Bill would allow undercover testers to record conversations with landlords to prove acts of housing discrimination
We've talked about the limitations of landlords to surveil tenants, but what about the limitations on surveilling landlords?
Privacy has been an interesting topic nowadays with Ring and other technology available to capture all activity, record every sound, and catch people in embarrassing moments.
Landlords, naturally, would like to have eyes and ears on their property but in an earlier piece, we said that this inquisitiveness must be tempered with an understanding that tenants are entitled to some solitude and don't want to be watched.
Read our previous article: Smile. You're on Candid Camera. Wait, no Ring
Peeping on tenants is allowed in limited circumstances and even then, we may not recommend it because it creates an uneasy feeling among residents.
Where we have seen value in surveillance, particularly, is identifying thieves who steal packages. When there is a resident stealing other people's stuff, we treat this as a non-curable offense.
But what about tenants surveilling landlords?
The newly introduced bill of Assembly Bill 1086 would authorize eavesdropping on a landlord who makes statements in violation of fair housing laws.
Such types of surreptitious recordings are criminalized under current law. California is a "two-party consent" state, meaning that generally speaking, a conversation cannot be legally recorded without the other party's permission.
There is a troubling practice of opportunistic attorneys catching landlords in the act of discrimination by hiring "testers," and business is good. One attorney called upon the same person - someone with a Section 8 housing voucher in hand - to instigate over 30 extortion plots when landlords shooed her away. Our office was retained to defend against these lawsuits.
One group in support of AB 1086 is the Fair Housing Advocates of Northern California, an organization that is dedicated to providing "free comprehensive fair housing counseling, complaint investigation, and assistance in filing housing discrimination complaints" with various government agencies.
It would seem to be a noble cause - that is, ensuring the health and well-being of people through equal opportunity housing opportunities and giving them an upward trajectory in life. Their introductory video is a tear-jerker.
Nonprofit Spotlight featuring Fair Housing Advocates of Northern California from Catchafire.org on Vimeo.
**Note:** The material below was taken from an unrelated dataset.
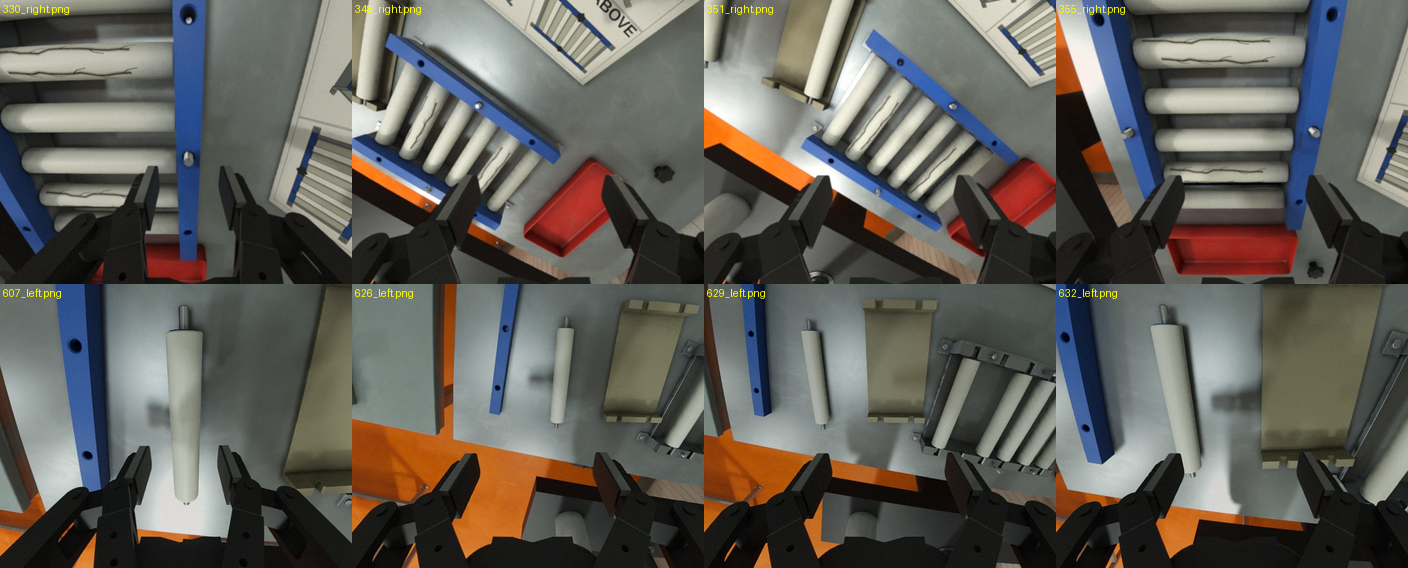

In fact, groups like this sue landlords for discriminatory comments and support AB 1086, a proposed law that would allow hired people posing as prospective renters to record conversations without the consent of the housing provider, a departure from California's "two-party consent" rule, meaning you have to agree to be recorded.
Let's look at the statute
The bill sponsored by Assemblyman Kevin McCarty, D-Sacramento, would remove prohibitions of intercepting communications by an agent of the Civil Rights Department or an investigator or tester for a fair housing enforcement organization.
It reasons that "the use of testing is an essential critical methodology in investigating compliance with and enforcing violations of fair housing laws and an essential tool to prove housing discrimination has occurred." A tester is defined as:
a person who, without any bona fide intent to rent or purchase housing, purchase[s] a mortgage or vehicle loan, or patronize[s] a place of public accommodation, poses as a prospective renter, borrower, or patron for the purpose of gathering information for the purpose of assessing compliance with civil rights laws.
For those of you who argue that the use of imposters is fraud or entrapment, we won't disagree with you, but point out that this issue was visited by the U.S. Supreme Court in the 1982 case of Havens Realty Corporation v. Coleman. The case involved allegations that a real estate brokerage firm engaged in a pattern of racial discrimination by steering African American clients away from certain neighborhoods and toward others.
A civil rights organization based in Richmond, Virginia sent both a Black tester and a White tester to answer an advertisement for a rental. The Black woman was informed that there were no vacancies while the White man was told that several rental units were available.
Ordinarily, lying on an application is an unpardonable sin, but the Supreme Court justified fibs as a means to expose housing discrimination.
''A tester who has been the object of a misrepresentation made unlawful has suffered injury in precisely the form the statute was intended to guard against and therefore has standing to maintain a claim for damages under the Act's provisions. That the tester may have approached the real estate agent fully expecting that he would receive false information, and without any intention of buying or renting a home, does not negate the simple fact of injury.''
~ Supreme Court Justice William Brennan
In the text of AB 1086, there is an odd reference to the murder of George Floyd and other victims of police brutality, noting that video recordings were instrumental in obtaining jury verdicts against law enforcement officers. This seems to be a disconnected thought - or dicta - and we fail to see the comparison between police brutality and recordings of fair housing tests.
Parting thoughts
We welcome all rental applicants and do not express a preference for any group nor exclude anyone from housing opportunities. When a rental application is denied, it is because we found a more suitable candidate. Period.